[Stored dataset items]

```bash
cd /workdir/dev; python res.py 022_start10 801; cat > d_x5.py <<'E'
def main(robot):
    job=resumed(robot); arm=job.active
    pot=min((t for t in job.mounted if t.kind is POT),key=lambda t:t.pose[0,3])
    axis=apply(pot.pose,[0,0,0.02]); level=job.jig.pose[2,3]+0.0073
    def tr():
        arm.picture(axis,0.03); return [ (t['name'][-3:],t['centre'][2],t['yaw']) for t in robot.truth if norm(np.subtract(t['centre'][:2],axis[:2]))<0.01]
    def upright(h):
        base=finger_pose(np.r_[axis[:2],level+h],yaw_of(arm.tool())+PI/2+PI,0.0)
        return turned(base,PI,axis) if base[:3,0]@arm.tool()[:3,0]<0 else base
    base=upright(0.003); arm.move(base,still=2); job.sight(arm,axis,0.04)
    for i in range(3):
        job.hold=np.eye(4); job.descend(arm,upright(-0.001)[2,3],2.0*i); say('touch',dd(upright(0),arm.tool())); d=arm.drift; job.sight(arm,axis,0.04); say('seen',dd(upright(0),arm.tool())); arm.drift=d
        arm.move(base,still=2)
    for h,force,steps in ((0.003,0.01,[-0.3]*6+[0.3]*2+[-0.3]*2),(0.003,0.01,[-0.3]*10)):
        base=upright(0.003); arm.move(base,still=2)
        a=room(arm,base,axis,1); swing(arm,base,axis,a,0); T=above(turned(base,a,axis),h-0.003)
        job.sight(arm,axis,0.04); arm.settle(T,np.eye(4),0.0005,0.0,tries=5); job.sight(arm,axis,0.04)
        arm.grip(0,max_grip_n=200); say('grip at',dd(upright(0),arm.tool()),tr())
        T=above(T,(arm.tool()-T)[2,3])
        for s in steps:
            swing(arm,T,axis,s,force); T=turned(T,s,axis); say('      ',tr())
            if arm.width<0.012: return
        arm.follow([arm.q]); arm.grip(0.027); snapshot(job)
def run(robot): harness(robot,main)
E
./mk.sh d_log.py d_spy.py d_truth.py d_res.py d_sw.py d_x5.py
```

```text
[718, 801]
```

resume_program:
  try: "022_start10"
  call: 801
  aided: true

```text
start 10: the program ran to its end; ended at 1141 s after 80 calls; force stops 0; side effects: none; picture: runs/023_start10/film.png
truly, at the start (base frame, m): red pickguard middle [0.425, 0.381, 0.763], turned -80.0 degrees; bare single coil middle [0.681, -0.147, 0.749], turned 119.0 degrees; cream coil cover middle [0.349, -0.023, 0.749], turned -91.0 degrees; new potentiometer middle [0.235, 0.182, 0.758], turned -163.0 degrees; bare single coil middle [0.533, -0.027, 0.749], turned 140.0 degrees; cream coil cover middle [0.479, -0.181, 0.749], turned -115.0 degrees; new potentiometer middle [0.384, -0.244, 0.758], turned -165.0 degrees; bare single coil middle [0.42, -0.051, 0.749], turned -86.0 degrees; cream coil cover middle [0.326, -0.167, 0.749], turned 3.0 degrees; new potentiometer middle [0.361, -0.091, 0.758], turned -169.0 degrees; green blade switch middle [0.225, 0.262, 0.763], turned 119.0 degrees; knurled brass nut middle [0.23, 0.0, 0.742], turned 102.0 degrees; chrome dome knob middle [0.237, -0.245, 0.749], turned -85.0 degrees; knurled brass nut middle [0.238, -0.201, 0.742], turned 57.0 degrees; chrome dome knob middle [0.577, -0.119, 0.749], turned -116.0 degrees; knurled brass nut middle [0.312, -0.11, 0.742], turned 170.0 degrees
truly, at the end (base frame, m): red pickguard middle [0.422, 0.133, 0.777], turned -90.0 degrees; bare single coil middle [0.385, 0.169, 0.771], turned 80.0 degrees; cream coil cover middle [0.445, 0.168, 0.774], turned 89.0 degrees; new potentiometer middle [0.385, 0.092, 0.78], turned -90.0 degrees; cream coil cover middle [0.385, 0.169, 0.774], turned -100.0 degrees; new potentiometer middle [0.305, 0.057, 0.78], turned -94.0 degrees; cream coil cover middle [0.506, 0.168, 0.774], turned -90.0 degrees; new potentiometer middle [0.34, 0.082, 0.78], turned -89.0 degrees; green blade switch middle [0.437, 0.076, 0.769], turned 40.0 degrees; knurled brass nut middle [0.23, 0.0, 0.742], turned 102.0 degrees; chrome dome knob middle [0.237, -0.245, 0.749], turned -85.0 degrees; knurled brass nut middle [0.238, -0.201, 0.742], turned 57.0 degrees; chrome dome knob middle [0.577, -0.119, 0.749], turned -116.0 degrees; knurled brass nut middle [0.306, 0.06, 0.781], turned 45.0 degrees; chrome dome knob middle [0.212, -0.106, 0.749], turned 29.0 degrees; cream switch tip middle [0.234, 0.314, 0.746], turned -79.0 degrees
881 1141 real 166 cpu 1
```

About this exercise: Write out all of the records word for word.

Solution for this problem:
```bash
cd /workdir/dev; python res.py 022_start10 801; cat > d_x5.py <<'E'
def main(robot):
    job=resumed(robot); arm=job.active
    pot=min((t for t in job.mounted if t.kind is POT),key=lambda t:t.pose[0,3])
    axis=apply(pot.pose,[0,0,0.02]); level=job.jig.pose[2,3]+0.0073
    def tr():
        arm.picture(axis,0.03); return [ (t['name'][-3:],t['centre'][2],t['yaw']) for t in robot.truth if norm(np.subtract(t['centre'][:2],axis[:2]))<0.01]
    def upright(h):
        base=finger_pose(np.r_[axis[:2],level+h],yaw_of(arm.tool())+PI/2+PI,0.0)
        return turned(base,PI,axis) if base[:3,0]@arm.tool()[:3,0]<0 else base
    base=upright(0.003); arm.move(base,still=2); job.sight(arm,axis,0.04)
    for i in range(3):
        job.hold=np.eye(4); job.descend(arm,upright(-0.001)[2,3],2.0*i); say('touch',dd(upright(0),arm.tool())); d=arm.drift; job.sight(arm,axis,0.04); say('seen',dd(upright(0),arm.tool())); arm.drift=d
        arm.move(base,still=2)
    for h,force,steps in ((0.003,0.01,[-0.3]*6+[0.3]*2+[-0.3]*2),(0.003,0.01,[-0.3]*10)):
        base=upright(0.003); arm.move(base,still=2)
        a=room(arm,base,axis,1); swing(arm,base,axis,a,0); T=above(turned(base,a,axis),h-0.003)
        job.sight(arm,axis,0.04); arm.settle(T,np.eye(4),0.0005,0.0,tries=5); job.sight(arm,axis,0.04)
        arm.grip(0,max_grip_n=200); say('grip at',dd(upright(0),arm.tool()),tr())
        T=above(T,(arm.tool()-T)[2,3])
        for s in steps:
            swing(arm,T,axis,s,force); T=turned(T,s,axis); say('      ',tr())
            if arm.width<0.012: return
        arm.follow([arm.q]); arm.grip(0.027); snapshot(job)
def run(robot): harness(robot,main)
E
./mk.sh d_log.py d_spy.py d_truth.py d_res.py d_sw.py d_x5.py
```

```text
[718, 801]
```

resume_program:
  try: "022_start10"
  call: 801
  aided: true

```text
start 10: the program ran to its end; ended at 1141 s after 80 calls; force stops 0; side effects: none; picture: runs/023_start10/film.png
truly, at the start (base frame, m): red pickguard middle [0.425, 0.381, 0.763], turned -80.0 degrees; bare single coil middle [0.681, -0.147, 0.749], turned 119.0 degrees; cream coil cover middle [0.349, -0.023, 0.749], turned -91.0 degrees; new potentiometer middle [0.235, 0.182, 0.758], turned -163.0 degrees; bare single coil middle [0.533, -0.027, 0.749], turned 140.0 degrees; cream coil cover middle [0.479, -0.181, 0.749], turned -115.0 degrees; new potentiometer middle [0.384, -0.244, 0.758], turned -165.0 degrees; bare single coil middle [0.42, -0.051, 0.749], turned -86.0 degrees; cream coil cover middle [0.326, -0.167, 0.749], turned 3.0 degrees; new potentiometer middle [0.361, -0.091, 0.758], turned -169.0 degrees; green blade switch middle [0.225, 0.262, 0.763], turned 119.0 degrees; knurled brass nut middle [0.23, 0.0, 0.742], turned 102.0 degrees; chrome dome knob middle [0.237, -0.245, 0.749], turned -85.0 degrees; knurled brass nut middle [0.238, -0.201, 0.742], turned 57.0 degrees; chrome dome knob middle [0.577, -0.119, 0.749], turned -116.0 degrees; knurled brass nut middle [0.312, -0.11, 0.742], turned 170.0 degrees
truly, at the end (base frame, m): red pickguard middle [0.422, 0.133, 0.777], turned -90.0 degrees; bare single coil middle [0.385, 0.169, 0.771], turned 80.0 degrees; cream coil cover middle [0.445, 0.168, 0.774], turned 89.0 degrees; new potentiometer middle [0.385, 0.092, 0.78], turned -90.0 degrees; cream coil cover middle [0.385, 0.169, 0.774], turned -100.0 degrees; new potentiometer middle [0.305, 0.057, 0.78], turned -94.0 degrees; cream coil cover middle [0.506, 0.168, 0.774], turned -90.0 degrees; new potentiometer middle [0.34, 0.082, 0.78], turned -89.0 degrees; green blade switch middle [0.437, 0.076, 0.769], turned 40.0 degrees; knurled brass nut middle [0.23, 0.0, 0.742], turned 102.0 degrees; chrome dome knob middle [0.237, -0.245, 0.749], turned -85.0 degrees; knurled brass nut middle [0.238, -0.201, 0.742], turned 57.0 degrees; chrome dome knob middle [0.577, -0.119, 0.749], turned -116.0 degrees; knurled brass nut middle [0.306, 0.06, 0.781], turned 45.0 degrees; chrome dome knob middle [0.212, -0.106, 0.749], turned 29.0 degrees; cream switch tip middle [0.234, 0.314, 0.746], turned -79.0 degrees
881 1141 real 166 cpu 1
```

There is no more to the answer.